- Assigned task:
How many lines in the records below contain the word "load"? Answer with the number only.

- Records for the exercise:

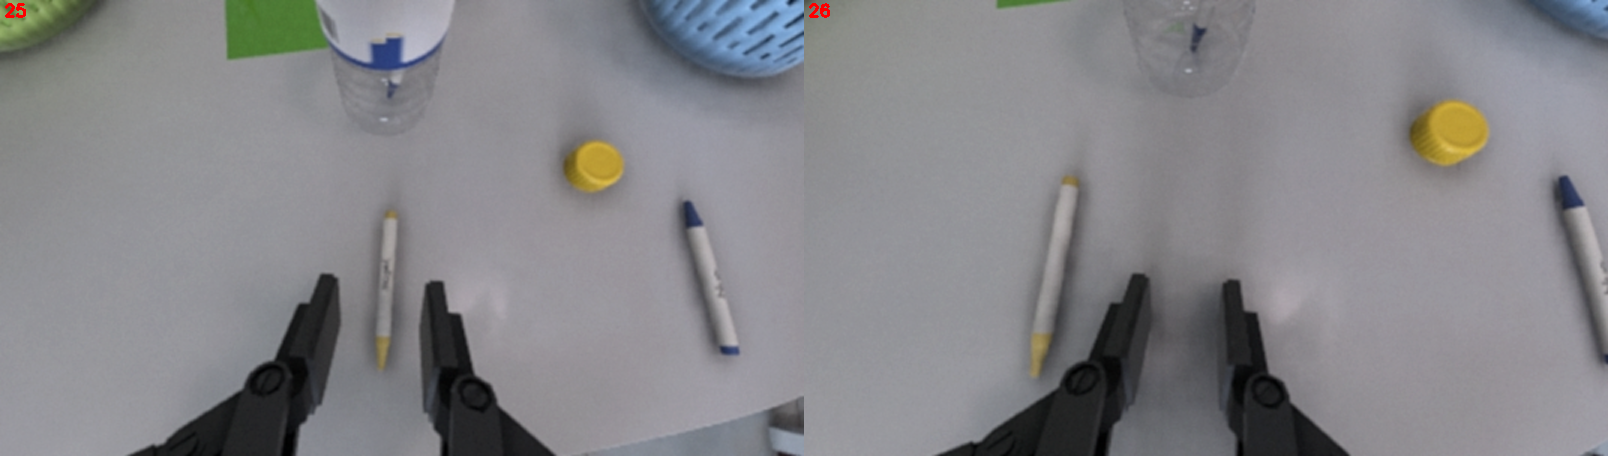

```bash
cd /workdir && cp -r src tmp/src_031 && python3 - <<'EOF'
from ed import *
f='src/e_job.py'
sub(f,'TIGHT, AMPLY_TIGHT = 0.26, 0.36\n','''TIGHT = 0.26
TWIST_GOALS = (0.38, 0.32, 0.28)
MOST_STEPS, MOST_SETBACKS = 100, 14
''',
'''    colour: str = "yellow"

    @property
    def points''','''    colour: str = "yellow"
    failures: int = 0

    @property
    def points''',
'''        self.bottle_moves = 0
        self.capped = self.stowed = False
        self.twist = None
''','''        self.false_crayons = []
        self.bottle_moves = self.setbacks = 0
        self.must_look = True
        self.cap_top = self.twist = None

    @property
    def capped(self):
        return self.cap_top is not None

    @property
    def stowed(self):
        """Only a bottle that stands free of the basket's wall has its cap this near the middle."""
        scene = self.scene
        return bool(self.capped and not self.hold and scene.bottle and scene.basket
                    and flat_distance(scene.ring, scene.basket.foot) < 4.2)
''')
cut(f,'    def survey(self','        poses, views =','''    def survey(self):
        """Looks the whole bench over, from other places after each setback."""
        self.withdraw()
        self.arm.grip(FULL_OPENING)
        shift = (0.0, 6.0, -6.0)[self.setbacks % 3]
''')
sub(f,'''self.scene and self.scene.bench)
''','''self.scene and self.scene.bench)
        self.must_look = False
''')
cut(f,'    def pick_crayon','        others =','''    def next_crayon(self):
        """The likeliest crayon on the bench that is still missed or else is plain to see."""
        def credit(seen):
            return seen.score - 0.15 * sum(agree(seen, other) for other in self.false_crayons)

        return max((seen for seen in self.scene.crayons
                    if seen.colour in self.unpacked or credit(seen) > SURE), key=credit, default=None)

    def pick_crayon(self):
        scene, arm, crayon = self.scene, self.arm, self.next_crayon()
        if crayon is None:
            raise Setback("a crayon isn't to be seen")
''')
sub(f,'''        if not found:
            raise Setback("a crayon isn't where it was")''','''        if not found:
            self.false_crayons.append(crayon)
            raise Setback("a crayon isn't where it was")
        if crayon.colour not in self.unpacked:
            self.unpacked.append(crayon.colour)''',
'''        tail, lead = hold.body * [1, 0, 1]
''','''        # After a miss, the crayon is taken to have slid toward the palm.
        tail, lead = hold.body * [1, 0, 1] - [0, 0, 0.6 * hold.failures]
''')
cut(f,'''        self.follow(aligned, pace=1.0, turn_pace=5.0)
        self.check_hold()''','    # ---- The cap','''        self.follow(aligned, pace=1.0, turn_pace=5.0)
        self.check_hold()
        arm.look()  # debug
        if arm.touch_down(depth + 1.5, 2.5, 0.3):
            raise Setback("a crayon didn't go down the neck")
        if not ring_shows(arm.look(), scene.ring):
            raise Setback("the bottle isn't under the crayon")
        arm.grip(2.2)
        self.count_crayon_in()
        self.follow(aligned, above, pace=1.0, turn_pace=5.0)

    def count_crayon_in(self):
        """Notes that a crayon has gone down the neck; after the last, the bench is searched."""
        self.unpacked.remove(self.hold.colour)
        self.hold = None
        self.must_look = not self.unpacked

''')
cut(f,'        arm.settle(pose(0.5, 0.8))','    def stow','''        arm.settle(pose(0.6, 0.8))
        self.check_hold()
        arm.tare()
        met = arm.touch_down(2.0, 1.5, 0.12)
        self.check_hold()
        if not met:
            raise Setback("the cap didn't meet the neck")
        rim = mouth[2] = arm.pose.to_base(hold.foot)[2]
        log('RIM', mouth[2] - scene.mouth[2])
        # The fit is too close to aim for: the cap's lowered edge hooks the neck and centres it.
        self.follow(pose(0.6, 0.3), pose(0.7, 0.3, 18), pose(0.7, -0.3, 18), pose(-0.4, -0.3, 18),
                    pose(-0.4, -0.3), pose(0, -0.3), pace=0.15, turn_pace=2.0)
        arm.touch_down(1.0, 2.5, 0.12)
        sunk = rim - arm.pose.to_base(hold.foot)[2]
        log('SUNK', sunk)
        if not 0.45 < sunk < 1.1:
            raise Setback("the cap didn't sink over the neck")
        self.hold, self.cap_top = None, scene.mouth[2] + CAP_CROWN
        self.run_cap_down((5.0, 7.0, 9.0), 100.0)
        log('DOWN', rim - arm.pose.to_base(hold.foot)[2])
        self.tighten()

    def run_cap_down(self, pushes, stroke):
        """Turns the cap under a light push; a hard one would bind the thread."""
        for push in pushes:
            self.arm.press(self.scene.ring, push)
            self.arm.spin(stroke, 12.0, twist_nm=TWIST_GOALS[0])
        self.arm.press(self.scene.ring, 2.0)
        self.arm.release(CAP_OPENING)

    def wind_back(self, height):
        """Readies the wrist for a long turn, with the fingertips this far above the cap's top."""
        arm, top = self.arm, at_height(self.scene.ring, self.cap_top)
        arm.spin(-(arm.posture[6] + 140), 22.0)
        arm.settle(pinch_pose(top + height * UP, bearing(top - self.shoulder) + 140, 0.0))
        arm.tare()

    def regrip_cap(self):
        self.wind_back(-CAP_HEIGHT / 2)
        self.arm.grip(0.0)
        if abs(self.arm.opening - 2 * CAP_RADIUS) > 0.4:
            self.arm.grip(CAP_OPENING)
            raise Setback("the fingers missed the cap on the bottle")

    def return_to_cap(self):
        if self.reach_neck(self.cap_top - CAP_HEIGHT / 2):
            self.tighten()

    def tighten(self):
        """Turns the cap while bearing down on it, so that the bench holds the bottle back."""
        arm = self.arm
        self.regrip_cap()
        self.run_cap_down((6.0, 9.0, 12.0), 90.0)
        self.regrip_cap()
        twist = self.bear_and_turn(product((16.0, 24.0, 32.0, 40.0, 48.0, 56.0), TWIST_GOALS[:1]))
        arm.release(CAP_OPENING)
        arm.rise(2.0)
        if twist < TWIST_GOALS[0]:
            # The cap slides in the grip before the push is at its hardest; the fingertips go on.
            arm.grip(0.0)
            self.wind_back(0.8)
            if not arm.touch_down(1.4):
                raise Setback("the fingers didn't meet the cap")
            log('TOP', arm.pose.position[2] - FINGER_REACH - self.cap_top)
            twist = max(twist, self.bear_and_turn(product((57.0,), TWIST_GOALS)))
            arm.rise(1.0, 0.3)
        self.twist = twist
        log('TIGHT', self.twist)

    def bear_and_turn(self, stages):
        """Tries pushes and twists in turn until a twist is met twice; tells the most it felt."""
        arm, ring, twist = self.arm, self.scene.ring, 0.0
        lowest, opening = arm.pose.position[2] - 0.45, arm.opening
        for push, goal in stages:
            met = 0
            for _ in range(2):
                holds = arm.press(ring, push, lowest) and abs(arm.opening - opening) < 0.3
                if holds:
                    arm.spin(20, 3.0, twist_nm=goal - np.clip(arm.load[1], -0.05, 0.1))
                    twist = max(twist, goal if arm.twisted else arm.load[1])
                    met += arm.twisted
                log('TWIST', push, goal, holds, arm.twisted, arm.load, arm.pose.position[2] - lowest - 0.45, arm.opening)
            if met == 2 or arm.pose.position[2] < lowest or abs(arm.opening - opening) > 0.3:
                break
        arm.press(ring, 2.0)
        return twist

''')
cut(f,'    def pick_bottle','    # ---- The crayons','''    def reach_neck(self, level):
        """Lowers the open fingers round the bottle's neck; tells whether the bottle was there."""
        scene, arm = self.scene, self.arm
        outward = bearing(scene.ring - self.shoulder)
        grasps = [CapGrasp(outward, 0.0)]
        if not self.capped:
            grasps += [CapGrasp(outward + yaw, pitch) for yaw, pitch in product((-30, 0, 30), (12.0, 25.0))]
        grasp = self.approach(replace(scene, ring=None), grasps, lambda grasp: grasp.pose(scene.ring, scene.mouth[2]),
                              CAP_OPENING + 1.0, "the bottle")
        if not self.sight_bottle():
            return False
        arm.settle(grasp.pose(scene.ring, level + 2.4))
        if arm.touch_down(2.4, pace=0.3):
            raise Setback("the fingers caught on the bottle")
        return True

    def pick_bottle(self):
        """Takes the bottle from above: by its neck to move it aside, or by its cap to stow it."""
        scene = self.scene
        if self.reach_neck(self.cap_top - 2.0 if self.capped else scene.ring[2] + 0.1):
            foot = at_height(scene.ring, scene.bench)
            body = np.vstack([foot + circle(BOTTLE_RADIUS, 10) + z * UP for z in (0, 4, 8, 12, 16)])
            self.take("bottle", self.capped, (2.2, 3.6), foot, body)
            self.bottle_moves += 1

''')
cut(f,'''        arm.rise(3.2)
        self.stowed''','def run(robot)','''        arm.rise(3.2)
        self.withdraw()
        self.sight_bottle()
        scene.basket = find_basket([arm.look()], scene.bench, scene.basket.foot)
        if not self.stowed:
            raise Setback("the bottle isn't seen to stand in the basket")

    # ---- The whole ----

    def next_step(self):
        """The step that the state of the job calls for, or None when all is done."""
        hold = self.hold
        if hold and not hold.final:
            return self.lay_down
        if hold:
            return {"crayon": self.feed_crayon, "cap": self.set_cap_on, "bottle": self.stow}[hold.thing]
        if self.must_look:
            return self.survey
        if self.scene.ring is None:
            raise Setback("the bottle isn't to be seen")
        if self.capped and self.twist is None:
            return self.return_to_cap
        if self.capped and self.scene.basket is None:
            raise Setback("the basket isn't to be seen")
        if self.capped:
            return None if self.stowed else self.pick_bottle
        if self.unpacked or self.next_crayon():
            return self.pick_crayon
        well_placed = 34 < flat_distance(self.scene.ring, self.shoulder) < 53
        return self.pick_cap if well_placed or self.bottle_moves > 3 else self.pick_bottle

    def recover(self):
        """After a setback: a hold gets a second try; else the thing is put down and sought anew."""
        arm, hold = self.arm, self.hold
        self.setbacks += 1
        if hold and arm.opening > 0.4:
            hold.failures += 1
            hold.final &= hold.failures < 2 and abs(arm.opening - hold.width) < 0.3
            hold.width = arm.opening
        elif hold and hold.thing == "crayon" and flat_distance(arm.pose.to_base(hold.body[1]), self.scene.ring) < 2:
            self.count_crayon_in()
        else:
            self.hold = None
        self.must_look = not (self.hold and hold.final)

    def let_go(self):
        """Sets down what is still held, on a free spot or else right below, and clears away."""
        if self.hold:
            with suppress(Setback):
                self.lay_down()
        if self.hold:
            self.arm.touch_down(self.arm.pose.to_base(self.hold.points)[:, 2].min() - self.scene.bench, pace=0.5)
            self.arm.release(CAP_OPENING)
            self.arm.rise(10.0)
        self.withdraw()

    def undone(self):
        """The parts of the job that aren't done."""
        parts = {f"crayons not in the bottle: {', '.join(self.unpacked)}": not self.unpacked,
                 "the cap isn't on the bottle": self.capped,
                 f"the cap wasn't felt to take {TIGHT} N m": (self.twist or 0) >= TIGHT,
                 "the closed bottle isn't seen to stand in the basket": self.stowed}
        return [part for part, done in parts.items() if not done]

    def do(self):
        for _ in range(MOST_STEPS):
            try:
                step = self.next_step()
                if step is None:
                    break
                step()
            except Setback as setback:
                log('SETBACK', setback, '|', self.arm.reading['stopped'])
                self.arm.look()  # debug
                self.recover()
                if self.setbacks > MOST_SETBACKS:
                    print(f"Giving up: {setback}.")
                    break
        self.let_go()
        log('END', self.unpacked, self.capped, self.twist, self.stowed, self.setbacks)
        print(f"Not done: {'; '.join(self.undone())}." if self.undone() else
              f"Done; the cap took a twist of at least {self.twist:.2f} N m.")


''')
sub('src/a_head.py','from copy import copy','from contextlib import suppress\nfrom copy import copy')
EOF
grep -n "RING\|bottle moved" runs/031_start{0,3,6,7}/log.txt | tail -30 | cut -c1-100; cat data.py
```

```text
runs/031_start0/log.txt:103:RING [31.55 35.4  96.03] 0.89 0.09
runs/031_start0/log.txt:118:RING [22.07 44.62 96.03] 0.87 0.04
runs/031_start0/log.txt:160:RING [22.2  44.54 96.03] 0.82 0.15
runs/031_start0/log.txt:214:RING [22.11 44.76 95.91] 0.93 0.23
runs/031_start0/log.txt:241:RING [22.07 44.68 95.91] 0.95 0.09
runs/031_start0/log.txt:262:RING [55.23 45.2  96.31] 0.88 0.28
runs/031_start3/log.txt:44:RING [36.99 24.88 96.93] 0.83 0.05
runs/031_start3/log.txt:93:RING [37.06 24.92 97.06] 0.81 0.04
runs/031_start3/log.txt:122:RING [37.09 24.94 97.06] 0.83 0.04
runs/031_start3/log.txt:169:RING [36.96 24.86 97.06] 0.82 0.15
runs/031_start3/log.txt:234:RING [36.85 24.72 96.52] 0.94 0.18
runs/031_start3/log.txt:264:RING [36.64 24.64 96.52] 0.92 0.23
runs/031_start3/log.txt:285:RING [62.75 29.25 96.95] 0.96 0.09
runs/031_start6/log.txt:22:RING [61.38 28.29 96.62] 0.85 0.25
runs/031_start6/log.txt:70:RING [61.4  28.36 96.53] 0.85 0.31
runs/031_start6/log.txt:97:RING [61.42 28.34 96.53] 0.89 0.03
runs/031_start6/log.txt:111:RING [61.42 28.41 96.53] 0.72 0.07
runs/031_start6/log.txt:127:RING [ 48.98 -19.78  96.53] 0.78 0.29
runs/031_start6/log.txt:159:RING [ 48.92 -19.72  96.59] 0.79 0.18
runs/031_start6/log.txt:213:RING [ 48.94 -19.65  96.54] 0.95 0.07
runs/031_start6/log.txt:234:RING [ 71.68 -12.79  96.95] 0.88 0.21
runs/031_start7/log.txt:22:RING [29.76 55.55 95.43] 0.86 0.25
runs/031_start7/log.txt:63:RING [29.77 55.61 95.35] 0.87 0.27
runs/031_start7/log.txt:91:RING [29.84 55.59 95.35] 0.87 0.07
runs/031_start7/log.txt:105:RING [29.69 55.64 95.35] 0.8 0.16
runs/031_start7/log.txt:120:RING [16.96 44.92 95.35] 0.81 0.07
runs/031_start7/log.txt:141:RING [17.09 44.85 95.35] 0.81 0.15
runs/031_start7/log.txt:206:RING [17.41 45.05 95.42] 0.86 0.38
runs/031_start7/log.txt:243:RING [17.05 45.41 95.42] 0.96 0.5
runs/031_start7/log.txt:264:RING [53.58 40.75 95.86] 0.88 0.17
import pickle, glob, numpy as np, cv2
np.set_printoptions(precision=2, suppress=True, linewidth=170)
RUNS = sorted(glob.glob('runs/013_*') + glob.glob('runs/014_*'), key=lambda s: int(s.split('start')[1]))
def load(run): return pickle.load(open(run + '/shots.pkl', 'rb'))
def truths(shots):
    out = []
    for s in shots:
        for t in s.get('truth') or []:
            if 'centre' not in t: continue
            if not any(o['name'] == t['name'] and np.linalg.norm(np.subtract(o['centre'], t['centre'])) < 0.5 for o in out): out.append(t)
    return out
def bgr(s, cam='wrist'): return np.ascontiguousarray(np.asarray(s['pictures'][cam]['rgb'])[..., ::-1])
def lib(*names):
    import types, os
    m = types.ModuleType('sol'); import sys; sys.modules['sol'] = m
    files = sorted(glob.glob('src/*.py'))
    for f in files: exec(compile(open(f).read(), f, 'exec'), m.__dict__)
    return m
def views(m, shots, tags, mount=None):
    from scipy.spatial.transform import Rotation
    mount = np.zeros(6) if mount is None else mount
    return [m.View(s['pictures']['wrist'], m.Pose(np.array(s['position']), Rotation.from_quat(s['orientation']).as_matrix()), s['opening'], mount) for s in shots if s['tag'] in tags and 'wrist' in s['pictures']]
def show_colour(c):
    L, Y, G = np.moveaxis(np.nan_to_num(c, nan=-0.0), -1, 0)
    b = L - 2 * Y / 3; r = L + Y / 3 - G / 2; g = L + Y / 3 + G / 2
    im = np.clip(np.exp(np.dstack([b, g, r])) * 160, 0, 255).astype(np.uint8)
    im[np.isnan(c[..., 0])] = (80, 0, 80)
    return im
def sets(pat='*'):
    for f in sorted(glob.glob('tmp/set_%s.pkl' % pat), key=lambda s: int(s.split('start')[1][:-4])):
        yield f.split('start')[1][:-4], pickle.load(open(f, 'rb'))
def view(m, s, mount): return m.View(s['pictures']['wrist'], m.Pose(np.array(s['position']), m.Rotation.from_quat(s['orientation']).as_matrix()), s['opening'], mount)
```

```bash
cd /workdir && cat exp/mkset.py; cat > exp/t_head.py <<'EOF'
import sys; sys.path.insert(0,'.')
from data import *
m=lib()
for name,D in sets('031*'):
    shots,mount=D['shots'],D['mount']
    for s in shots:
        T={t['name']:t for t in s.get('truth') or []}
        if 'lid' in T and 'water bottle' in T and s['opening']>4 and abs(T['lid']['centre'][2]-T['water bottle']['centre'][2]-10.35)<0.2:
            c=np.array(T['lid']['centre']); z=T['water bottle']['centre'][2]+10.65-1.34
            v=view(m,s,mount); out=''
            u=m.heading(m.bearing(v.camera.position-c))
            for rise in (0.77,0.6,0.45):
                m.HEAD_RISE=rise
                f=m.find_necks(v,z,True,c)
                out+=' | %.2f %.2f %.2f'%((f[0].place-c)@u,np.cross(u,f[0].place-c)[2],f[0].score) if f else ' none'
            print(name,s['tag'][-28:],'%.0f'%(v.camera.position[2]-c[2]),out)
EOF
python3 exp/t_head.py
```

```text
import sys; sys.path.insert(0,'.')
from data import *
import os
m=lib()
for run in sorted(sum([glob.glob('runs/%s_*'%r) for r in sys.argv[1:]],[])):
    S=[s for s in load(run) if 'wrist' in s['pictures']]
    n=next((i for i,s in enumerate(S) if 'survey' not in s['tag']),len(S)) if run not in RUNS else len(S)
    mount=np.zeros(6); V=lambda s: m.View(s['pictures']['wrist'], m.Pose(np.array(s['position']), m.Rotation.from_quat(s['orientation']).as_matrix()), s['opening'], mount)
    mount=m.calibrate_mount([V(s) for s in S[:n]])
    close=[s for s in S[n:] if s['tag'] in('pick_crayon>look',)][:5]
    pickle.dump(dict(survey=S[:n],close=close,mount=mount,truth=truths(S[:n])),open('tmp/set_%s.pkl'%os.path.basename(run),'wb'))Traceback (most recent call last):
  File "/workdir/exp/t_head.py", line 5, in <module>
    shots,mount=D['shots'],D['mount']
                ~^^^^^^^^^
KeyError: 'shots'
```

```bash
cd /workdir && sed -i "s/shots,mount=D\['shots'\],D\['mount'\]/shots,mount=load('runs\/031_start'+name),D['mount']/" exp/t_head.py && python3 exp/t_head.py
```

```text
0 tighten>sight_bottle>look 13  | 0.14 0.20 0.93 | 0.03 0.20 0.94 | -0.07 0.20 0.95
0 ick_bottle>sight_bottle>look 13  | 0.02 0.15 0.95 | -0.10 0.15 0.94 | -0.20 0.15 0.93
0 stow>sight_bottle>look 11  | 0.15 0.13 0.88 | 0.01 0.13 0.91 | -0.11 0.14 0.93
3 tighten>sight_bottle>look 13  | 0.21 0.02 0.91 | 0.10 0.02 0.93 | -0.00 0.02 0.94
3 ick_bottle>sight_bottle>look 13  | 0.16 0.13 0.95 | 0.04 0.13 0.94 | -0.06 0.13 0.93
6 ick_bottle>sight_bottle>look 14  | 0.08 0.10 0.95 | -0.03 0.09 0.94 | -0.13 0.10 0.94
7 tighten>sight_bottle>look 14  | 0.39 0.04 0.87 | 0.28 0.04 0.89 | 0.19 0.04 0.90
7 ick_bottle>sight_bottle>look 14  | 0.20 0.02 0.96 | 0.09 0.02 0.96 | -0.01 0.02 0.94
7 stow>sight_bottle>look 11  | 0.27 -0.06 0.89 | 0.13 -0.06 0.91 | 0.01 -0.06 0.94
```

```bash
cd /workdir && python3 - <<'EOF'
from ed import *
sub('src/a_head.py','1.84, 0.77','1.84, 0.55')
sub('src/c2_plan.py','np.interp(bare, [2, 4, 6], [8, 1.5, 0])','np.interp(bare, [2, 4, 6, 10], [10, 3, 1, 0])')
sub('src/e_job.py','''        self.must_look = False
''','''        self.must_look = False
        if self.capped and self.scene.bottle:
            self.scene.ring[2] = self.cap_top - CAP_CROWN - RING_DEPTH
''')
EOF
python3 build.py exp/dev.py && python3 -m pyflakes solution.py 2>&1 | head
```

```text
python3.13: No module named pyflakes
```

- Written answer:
7